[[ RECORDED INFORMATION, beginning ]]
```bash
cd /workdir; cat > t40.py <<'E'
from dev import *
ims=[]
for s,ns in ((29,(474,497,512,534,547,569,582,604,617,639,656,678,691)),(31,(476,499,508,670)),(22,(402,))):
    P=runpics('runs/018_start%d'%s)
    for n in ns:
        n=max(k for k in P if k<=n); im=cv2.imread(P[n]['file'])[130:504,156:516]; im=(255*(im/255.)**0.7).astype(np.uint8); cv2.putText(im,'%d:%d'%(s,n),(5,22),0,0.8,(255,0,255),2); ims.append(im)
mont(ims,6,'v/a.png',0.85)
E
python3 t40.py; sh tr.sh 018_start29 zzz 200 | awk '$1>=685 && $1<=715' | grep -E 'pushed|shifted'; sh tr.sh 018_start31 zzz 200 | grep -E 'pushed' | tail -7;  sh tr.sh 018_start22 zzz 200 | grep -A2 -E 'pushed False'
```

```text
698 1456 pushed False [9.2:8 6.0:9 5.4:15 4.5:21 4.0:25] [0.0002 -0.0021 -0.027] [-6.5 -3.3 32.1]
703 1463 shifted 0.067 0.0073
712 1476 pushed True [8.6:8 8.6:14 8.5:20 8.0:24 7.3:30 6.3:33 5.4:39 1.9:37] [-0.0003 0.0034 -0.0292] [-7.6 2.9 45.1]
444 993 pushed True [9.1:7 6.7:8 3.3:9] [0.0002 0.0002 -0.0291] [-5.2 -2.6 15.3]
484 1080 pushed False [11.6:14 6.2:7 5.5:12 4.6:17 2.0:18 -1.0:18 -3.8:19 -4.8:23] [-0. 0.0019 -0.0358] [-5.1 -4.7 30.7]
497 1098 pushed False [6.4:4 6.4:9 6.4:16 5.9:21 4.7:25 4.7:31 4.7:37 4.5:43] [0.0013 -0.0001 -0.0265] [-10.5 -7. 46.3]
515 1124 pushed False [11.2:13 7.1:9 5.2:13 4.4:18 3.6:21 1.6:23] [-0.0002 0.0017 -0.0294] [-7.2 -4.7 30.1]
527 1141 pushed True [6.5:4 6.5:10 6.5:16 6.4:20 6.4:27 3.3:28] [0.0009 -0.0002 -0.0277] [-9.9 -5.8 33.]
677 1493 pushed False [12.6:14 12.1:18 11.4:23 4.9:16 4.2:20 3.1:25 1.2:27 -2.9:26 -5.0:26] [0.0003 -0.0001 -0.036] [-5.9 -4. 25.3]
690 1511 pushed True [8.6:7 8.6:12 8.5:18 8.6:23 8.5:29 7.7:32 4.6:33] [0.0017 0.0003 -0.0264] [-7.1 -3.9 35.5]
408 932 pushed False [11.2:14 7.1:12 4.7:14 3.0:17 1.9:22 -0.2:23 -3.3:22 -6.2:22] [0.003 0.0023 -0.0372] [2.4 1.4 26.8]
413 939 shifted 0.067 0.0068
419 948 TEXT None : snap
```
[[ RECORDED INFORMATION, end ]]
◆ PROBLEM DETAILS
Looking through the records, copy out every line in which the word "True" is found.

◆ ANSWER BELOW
712 1476 pushed True [8.6:8 8.6:14 8.5:20 8.0:24 7.3:30 6.3:33 5.4:39 1.9:37] [-0.0003 0.0034 -0.0292] [-7.6 2.9 45.1]
444 993 pushed True [9.1:7 6.7:8 3.3:9] [0.0002 0.0002 -0.0291] [-5.2 -2.6 15.3]
527 1141 pushed True [6.5:4 6.5:10 6.5:16 6.4:20 6.4:27 3.3:28] [0.0009 -0.0002 -0.0277] [-9.9 -5.8 33.]
690 1511 pushed True [8.6:7 8.6:12 8.5:18 8.6:23 8.5:29 7.7:32 4.6:33] [0.0017 0.0003 -0.0264] [-7.1 -3.9 35.5]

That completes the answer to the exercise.